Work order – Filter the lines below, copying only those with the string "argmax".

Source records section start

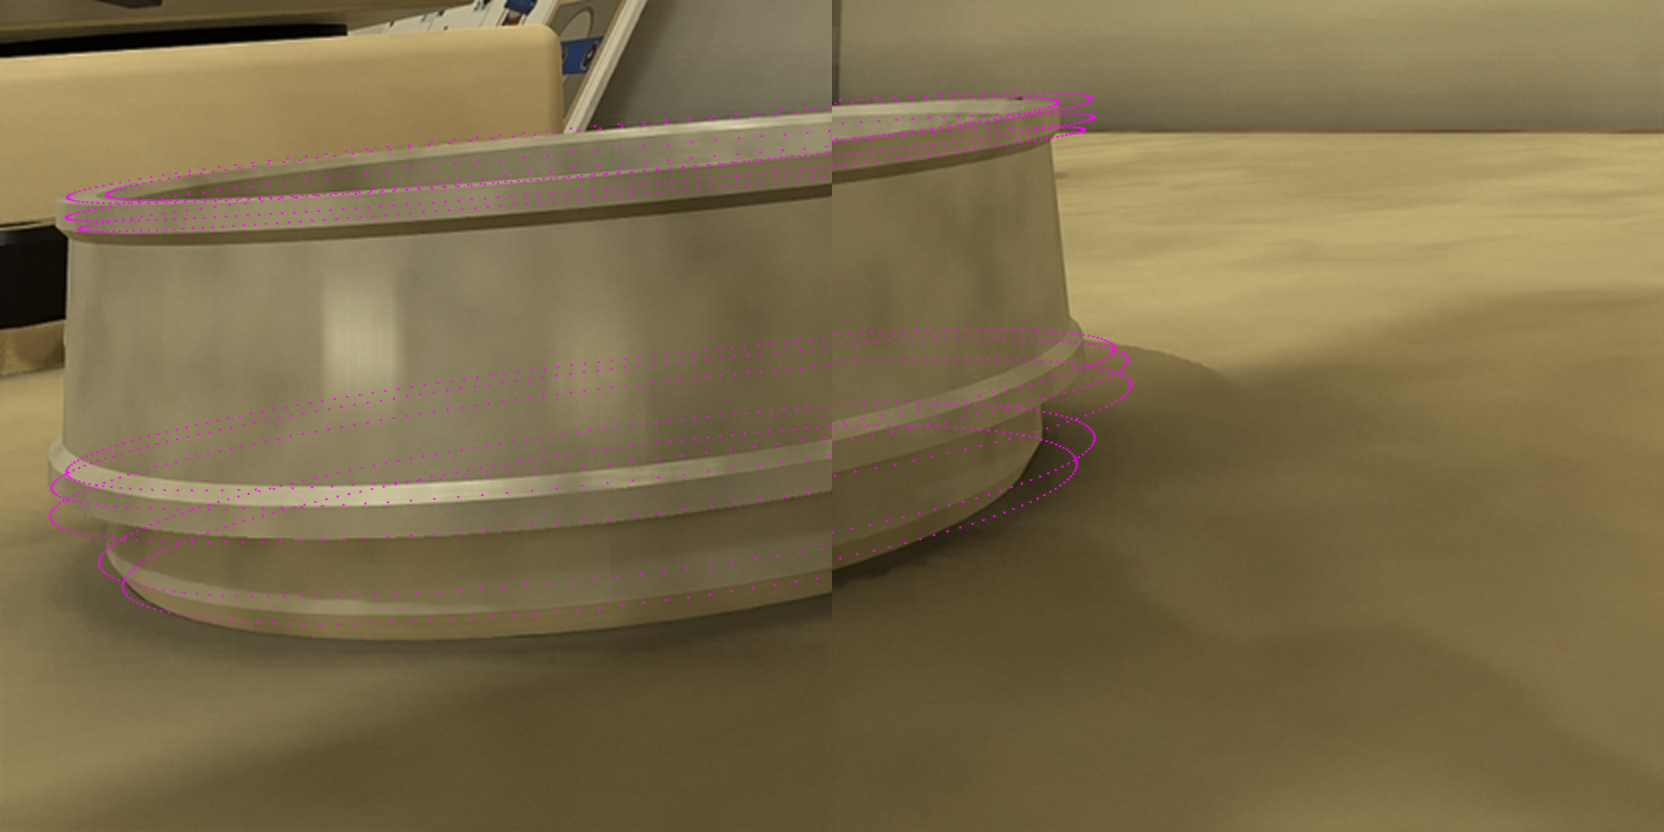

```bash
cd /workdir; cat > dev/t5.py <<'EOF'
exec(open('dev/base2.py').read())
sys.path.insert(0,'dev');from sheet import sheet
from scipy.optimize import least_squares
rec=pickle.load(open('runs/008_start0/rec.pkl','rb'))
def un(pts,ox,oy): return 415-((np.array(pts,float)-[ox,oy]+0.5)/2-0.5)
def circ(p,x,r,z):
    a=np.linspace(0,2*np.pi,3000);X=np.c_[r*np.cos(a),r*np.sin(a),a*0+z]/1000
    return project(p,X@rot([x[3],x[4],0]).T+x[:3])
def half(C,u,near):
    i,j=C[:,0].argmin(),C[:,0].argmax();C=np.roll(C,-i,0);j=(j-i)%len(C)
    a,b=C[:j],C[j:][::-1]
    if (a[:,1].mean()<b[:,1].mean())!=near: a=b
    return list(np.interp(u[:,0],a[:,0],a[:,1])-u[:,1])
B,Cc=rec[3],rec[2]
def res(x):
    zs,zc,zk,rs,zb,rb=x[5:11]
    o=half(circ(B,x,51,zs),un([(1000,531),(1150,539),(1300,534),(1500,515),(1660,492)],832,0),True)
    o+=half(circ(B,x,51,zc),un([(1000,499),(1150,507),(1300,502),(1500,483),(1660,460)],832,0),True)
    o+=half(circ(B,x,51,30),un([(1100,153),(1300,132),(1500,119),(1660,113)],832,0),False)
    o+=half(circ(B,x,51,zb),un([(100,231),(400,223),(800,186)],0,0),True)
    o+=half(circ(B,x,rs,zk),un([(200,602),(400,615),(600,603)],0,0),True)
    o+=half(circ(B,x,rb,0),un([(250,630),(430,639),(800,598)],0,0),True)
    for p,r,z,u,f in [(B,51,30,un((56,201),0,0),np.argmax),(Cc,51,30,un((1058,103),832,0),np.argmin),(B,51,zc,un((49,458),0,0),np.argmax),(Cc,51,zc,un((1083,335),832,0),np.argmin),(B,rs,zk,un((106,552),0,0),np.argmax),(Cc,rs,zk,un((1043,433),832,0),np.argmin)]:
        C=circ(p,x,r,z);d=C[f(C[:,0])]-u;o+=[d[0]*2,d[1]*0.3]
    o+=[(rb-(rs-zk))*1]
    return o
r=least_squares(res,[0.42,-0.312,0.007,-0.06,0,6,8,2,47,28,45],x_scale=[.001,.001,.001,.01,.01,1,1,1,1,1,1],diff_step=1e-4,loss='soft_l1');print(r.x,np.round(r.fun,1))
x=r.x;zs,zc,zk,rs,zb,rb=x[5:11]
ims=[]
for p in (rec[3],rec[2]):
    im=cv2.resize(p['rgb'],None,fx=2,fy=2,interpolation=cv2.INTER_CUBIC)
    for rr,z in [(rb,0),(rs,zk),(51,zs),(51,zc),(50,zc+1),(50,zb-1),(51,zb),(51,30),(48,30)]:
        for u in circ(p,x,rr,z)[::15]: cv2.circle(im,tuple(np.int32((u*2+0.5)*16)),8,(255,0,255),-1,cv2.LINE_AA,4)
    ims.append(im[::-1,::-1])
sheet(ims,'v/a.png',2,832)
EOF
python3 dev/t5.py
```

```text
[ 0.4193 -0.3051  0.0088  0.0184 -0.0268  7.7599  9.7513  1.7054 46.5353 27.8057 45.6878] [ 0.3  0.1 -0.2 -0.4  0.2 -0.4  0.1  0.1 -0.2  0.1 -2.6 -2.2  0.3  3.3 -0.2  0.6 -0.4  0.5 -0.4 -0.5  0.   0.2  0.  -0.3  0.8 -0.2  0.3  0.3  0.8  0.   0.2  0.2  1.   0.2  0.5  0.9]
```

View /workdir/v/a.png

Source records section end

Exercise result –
    i,j=C[:,0].argmin(),C[:,0].argmax();C=np.roll(C,-i,0);j=(j-i)%len(C)
    for p,r,z,u,f in [(B,51,30,un((56,201),0,0),np.argmax),(Cc,51,30,un((1058,103),832,0),np.argmin),(B,51,zc,un((49,458),0,0),np.argmax),(Cc,51,zc,un((1083,335),832,0),np.argmin),(B,rs,zk,un((106,552),0,0),np.argmax),(Cc,rs,zk,un((1043,433),832,0),np.argmin)]:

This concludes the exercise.